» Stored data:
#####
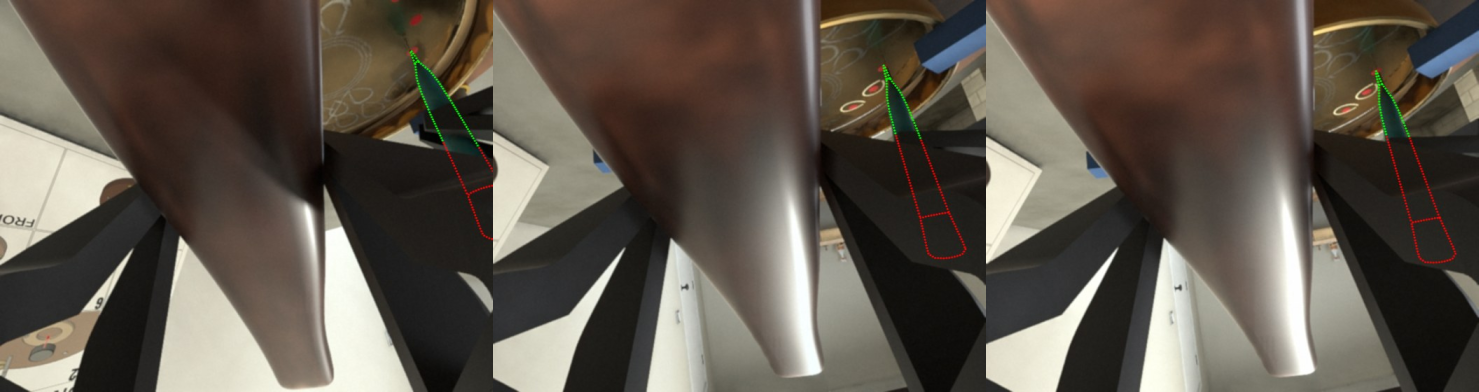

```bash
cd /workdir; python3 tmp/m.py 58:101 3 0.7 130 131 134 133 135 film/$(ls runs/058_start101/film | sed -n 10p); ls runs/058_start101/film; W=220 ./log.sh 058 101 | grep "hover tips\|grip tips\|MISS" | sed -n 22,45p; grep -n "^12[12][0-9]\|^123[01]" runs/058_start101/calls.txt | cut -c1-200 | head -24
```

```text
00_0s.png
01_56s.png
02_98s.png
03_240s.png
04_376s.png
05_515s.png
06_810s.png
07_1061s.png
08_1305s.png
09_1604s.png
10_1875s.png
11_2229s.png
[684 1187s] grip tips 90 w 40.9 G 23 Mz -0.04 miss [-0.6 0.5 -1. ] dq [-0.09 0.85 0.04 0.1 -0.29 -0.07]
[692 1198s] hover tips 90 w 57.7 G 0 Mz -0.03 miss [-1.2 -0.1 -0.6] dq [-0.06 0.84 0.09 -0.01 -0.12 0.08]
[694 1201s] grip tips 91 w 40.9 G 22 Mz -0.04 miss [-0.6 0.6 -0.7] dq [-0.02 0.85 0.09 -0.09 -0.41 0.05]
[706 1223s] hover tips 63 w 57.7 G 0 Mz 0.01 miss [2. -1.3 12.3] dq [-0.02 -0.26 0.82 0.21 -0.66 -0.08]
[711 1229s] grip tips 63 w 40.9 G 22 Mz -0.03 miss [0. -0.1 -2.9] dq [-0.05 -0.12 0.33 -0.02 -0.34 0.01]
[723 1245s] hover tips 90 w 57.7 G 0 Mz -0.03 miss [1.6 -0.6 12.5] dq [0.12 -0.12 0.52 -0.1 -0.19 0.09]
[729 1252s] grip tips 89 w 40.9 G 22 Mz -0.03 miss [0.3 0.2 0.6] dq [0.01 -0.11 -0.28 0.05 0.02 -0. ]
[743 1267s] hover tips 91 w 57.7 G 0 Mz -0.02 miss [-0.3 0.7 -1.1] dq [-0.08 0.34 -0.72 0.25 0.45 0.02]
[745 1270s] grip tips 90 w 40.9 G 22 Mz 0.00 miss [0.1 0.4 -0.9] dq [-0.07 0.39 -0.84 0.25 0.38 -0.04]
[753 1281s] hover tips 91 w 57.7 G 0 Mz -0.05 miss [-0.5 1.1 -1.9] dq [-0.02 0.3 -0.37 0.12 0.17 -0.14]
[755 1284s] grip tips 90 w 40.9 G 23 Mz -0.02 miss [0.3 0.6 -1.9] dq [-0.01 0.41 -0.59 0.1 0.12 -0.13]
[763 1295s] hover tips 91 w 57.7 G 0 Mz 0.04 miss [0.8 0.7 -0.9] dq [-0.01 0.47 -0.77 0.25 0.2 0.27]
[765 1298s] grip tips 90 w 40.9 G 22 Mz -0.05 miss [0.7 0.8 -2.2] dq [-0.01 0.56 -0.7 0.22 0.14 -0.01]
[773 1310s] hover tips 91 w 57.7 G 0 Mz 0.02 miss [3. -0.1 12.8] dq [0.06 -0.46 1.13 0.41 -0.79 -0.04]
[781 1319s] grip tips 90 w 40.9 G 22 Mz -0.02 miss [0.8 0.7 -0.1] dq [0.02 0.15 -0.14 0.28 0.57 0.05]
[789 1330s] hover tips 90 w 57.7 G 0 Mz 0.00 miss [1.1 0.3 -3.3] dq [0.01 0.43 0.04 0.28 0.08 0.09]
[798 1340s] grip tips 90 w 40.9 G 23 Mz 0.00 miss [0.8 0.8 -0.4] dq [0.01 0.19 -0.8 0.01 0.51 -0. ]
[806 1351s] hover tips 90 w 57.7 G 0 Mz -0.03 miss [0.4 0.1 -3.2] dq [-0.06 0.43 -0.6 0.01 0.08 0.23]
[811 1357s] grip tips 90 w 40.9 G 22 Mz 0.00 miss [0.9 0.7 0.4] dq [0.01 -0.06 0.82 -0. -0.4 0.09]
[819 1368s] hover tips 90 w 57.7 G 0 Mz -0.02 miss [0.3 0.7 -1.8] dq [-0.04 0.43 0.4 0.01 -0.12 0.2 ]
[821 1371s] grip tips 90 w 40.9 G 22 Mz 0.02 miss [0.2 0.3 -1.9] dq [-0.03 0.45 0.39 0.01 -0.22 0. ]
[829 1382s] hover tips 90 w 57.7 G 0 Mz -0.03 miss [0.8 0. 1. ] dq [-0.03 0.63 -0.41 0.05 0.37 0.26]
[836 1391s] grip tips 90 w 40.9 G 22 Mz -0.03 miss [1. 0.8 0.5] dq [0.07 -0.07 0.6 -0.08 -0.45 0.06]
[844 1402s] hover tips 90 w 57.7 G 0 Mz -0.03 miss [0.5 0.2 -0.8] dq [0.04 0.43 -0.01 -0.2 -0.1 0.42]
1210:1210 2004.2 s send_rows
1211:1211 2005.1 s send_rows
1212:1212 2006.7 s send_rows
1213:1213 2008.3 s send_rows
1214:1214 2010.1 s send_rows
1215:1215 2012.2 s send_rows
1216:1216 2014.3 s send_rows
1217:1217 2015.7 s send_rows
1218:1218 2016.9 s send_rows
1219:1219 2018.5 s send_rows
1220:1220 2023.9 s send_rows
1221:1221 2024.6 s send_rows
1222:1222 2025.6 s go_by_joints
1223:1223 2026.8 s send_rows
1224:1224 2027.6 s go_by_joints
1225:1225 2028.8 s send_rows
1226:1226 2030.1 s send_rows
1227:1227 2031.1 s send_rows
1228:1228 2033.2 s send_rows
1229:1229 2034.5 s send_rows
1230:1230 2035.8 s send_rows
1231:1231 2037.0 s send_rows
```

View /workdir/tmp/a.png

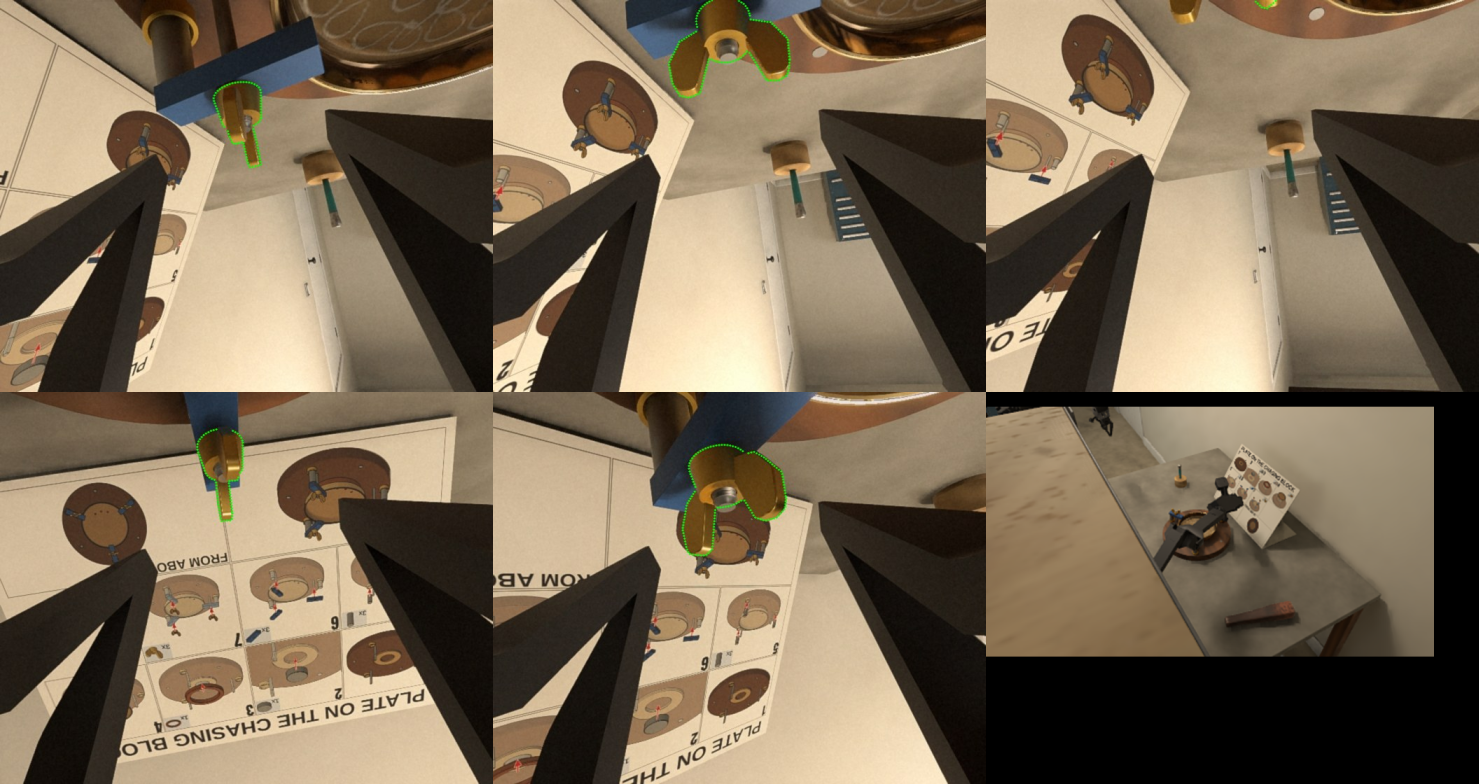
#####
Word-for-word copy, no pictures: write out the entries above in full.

```bash
cd /workdir; python3 tmp/m.py 58:101 3 0.7 130 131 134 133 135 film/$(ls runs/058_start101/film | sed -n 10p); ls runs/058_start101/film; W=220 ./log.sh 058 101 | grep "hover tips\|grip tips\|MISS" | sed -n 22,45p; grep -n "^12[12][0-9]\|^123[01]" runs/058_start101/calls.txt | cut -c1-200 | head -24
```

```text
00_0s.png
01_56s.png
02_98s.png
03_240s.png
04_376s.png
05_515s.png
06_810s.png
07_1061s.png
08_1305s.png
09_1604s.png
10_1875s.png
11_2229s.png
[684 1187s] grip tips 90 w 40.9 G 23 Mz -0.04 miss [-0.6 0.5 -1. ] dq [-0.09 0.85 0.04 0.1 -0.29 -0.07]
[692 1198s] hover tips 90 w 57.7 G 0 Mz -0.03 miss [-1.2 -0.1 -0.6] dq [-0.06 0.84 0.09 -0.01 -0.12 0.08]
[694 1201s] grip tips 91 w 40.9 G 22 Mz -0.04 miss [-0.6 0.6 -0.7] dq [-0.02 0.85 0.09 -0.09 -0.41 0.05]
[706 1223s] hover tips 63 w 57.7 G 0 Mz 0.01 miss [2. -1.3 12.3] dq [-0.02 -0.26 0.82 0.21 -0.66 -0.08]
[711 1229s] grip tips 63 w 40.9 G 22 Mz -0.03 miss [0. -0.1 -2.9] dq [-0.05 -0.12 0.33 -0.02 -0.34 0.01]
[723 1245s] hover tips 90 w 57.7 G 0 Mz -0.03 miss [1.6 -0.6 12.5] dq [0.12 -0.12 0.52 -0.1 -0.19 0.09]
[729 1252s] grip tips 89 w 40.9 G 22 Mz -0.03 miss [0.3 0.2 0.6] dq [0.01 -0.11 -0.28 0.05 0.02 -0. ]
[743 1267s] hover tips 91 w 57.7 G 0 Mz -0.02 miss [-0.3 0.7 -1.1] dq [-0.08 0.34 -0.72 0.25 0.45 0.02]
[745 1270s] grip tips 90 w 40.9 G 22 Mz 0.00 miss [0.1 0.4 -0.9] dq [-0.07 0.39 -0.84 0.25 0.38 -0.04]
[753 1281s] hover tips 91 w 57.7 G 0 Mz -0.05 miss [-0.5 1.1 -1.9] dq [-0.02 0.3 -0.37 0.12 0.17 -0.14]
[755 1284s] grip tips 90 w 40.9 G 23 Mz -0.02 miss [0.3 0.6 -1.9] dq [-0.01 0.41 -0.59 0.1 0.12 -0.13]
[763 1295s] hover tips 91 w 57.7 G 0 Mz 0.04 miss [0.8 0.7 -0.9] dq [-0.01 0.47 -0.77 0.25 0.2 0.27]
[765 1298s] grip tips 90 w 40.9 G 22 Mz -0.05 miss [0.7 0.8 -2.2] dq [-0.01 0.56 -0.7 0.22 0.14 -0.01]
[773 1310s] hover tips 91 w 57.7 G 0 Mz 0.02 miss [3. -0.1 12.8] dq [0.06 -0.46 1.13 0.41 -0.79 -0.04]
[781 1319s] grip tips 90 w 40.9 G 22 Mz -0.02 miss [0.8 0.7 -0.1] dq [0.02 0.15 -0.14 0.28 0.57 0.05]
[789 1330s] hover tips 90 w 57.7 G 0 Mz 0.00 miss [1.1 0.3 -3.3] dq [0.01 0.43 0.04 0.28 0.08 0.09]
[798 1340s] grip tips 90 w 40.9 G 23 Mz 0.00 miss [0.8 0.8 -0.4] dq [0.01 0.19 -0.8 0.01 0.51 -0. ]
[806 1351s] hover tips 90 w 57.7 G 0 Mz -0.03 miss [0.4 0.1 -3.2] dq [-0.06 0.43 -0.6 0.01 0.08 0.23]
[811 1357s] grip tips 90 w 40.9 G 22 Mz 0.00 miss [0.9 0.7 0.4] dq [0.01 -0.06 0.82 -0. -0.4 0.09]
[819 1368s] hover tips 90 w 57.7 G 0 Mz -0.02 miss [0.3 0.7 -1.8] dq [-0.04 0.43 0.4 0.01 -0.12 0.2 ]
[821 1371s] grip tips 90 w 40.9 G 22 Mz 0.02 miss [0.2 0.3 -1.9] dq [-0.03 0.45 0.39 0.01 -0.22 0. ]
[829 1382s] hover tips 90 w 57.7 G 0 Mz -0.03 miss [0.8 0. 1. ] dq [-0.03 0.63 -0.41 0.05 0.37 0.26]
[836 1391s] grip tips 90 w 40.9 G 22 Mz -0.03 miss [1. 0.8 0.5] dq [0.07 -0.07 0.6 -0.08 -0.45 0.06]
[844 1402s] hover tips 90 w 57.7 G 0 Mz -0.03 miss [0.5 0.2 -0.8] dq [0.04 0.43 -0.01 -0.2 -0.1 0.42]
1210:1210 2004.2 s send_rows
1211:1211 2005.1 s send_rows
1212:1212 2006.7 s send_rows
1213:1213 2008.3 s send_rows
1214:1214 2010.1 s send_rows
1215:1215 2012.2 s send_rows
1216:1216 2014.3 s send_rows
1217:1217 2015.7 s send_rows
1218:1218 2016.9 s send_rows
1219:1219 2018.5 s send_rows
1220:1220 2023.9 s send_rows
1221:1221 2024.6 s send_rows
1222:1222 2025.6 s go_by_joints
1223:1223 2026.8 s send_rows
1224:1224 2027.6 s go_by_joints
1225:1225 2028.8 s send_rows
1226:1226 2030.1 s send_rows
1227:1227 2031.1 s send_rows
1228:1228 2033.2 s send_rows
1229:1229 2034.5 s send_rows
1230:1230 2035.8 s send_rows
1231:1231 2037.0 s send_rows
```

View /workdir/tmp/a.png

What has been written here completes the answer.